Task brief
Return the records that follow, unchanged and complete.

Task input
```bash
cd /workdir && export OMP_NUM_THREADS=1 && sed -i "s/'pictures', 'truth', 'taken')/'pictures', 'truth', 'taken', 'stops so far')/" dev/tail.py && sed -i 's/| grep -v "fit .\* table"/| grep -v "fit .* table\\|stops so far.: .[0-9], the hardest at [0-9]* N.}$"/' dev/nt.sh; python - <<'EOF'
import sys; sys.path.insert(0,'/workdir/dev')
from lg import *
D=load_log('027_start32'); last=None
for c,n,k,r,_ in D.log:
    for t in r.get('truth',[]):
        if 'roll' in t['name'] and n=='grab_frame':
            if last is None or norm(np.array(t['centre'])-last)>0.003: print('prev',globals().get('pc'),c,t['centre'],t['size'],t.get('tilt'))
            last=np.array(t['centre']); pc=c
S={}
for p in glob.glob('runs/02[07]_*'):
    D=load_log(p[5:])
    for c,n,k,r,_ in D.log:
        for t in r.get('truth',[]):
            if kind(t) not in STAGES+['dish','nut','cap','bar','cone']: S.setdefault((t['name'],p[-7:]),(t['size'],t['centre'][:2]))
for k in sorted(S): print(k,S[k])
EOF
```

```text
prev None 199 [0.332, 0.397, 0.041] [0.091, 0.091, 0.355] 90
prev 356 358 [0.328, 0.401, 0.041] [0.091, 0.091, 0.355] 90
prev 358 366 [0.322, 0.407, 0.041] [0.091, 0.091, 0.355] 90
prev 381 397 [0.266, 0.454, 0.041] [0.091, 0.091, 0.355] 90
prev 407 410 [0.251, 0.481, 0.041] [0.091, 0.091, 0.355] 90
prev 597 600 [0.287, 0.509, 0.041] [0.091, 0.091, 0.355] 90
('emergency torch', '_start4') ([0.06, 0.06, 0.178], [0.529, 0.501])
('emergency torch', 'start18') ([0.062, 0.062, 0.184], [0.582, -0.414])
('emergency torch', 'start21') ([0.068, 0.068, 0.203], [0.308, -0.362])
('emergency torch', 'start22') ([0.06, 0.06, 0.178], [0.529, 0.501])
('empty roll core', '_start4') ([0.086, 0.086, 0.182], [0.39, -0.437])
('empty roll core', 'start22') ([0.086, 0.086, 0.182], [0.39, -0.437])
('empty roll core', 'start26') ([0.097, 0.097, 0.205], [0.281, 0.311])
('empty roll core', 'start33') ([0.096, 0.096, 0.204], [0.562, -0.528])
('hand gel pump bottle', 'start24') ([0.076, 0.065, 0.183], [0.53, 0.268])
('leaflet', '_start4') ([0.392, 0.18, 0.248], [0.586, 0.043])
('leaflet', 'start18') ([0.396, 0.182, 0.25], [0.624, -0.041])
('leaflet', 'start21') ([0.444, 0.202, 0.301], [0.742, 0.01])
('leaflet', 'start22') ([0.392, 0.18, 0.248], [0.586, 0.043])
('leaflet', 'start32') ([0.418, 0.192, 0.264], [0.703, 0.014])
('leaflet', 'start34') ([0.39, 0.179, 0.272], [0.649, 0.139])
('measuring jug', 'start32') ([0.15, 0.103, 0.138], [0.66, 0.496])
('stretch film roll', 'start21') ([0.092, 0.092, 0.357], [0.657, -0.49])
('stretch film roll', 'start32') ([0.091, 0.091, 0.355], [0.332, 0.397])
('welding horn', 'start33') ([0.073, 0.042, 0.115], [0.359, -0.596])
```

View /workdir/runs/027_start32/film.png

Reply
```bash
cd /workdir && export OMP_NUM_THREADS=1 && sed -i "s/'pictures', 'truth', 'taken')/'pictures', 'truth', 'taken', 'stops so far')/" dev/tail.py && sed -i 's/| grep -v "fit .\* table"/| grep -v "fit .* table\\|stops so far.: .[0-9], the hardest at [0-9]* N.}$"/' dev/nt.sh; python - <<'EOF'
import sys; sys.path.insert(0,'/workdir/dev')
from lg import *
D=load_log('027_start32'); last=None
for c,n,k,r,_ in D.log:
    for t in r.get('truth',[]):
        if 'roll' in t['name'] and n=='grab_frame':
            if last is None or norm(np.array(t['centre'])-last)>0.003: print('prev',globals().get('pc'),c,t['centre'],t['size'],t.get('tilt'))
            last=np.array(t['centre']); pc=c
S={}
for p in glob.glob('runs/02[07]_*'):
    D=load_log(p[5:])
    for c,n,k,r,_ in D.log:
        for t in r.get('truth',[]):
            if kind(t) not in STAGES+['dish','nut','cap','bar','cone']: S.setdefault((t['name'],p[-7:]),(t['size'],t['centre'][:2]))
for k in sorted(S): print(k,S[k])
EOF
```

```text
prev None 199 [0.332, 0.397, 0.041] [0.091, 0.091, 0.355] 90
prev 356 358 [0.328, 0.401, 0.041] [0.091, 0.091, 0.355] 90
prev 358 366 [0.322, 0.407, 0.041] [0.091, 0.091, 0.355] 90
prev 381 397 [0.266, 0.454, 0.041] [0.091, 0.091, 0.355] 90
prev 407 410 [0.251, 0.481, 0.041] [0.091, 0.091, 0.355] 90
prev 597 600 [0.287, 0.509, 0.041] [0.091, 0.091, 0.355] 90
('emergency torch', '_start4') ([0.06, 0.06, 0.178], [0.529, 0.501])
('emergency torch', 'start18') ([0.062, 0.062, 0.184], [0.582, -0.414])
('emergency torch', 'start21') ([0.068, 0.068, 0.203], [0.308, -0.362])
('emergency torch', 'start22') ([0.06, 0.06, 0.178], [0.529, 0.501])
('empty roll core', '_start4') ([0.086, 0.086, 0.182], [0.39, -0.437])
('empty roll core', 'start22') ([0.086, 0.086, 0.182], [0.39, -0.437])
('empty roll core', 'start26') ([0.097, 0.097, 0.205], [0.281, 0.311])
('empty roll core', 'start33') ([0.096, 0.096, 0.204], [0.562, -0.528])
('hand gel pump bottle', 'start24') ([0.076, 0.065, 0.183], [0.53, 0.268])
('leaflet', '_start4') ([0.392, 0.18, 0.248], [0.586, 0.043])
('leaflet', 'start18') ([0.396, 0.182, 0.25], [0.624, -0.041])
('leaflet', 'start21') ([0.444, 0.202, 0.301], [0.742, 0.01])
('leaflet', 'start22') ([0.392, 0.18, 0.248], [0.586, 0.043])
('leaflet', 'start32') ([0.418, 0.192, 0.264], [0.703, 0.014])
('leaflet', 'start34') ([0.39, 0.179, 0.272], [0.649, 0.139])
('measuring jug', 'start32') ([0.15, 0.103, 0.138], [0.66, 0.496])
('stretch film roll', 'start21') ([0.092, 0.092, 0.357], [0.657, -0.49])
('stretch film roll', 'start32') ([0.091, 0.091, 0.355], [0.332, 0.397])
('welding horn', 'start33') ([0.073, 0.042, 0.115], [0.359, -0.596])
```

View /workdir/runs/027_start32/film.png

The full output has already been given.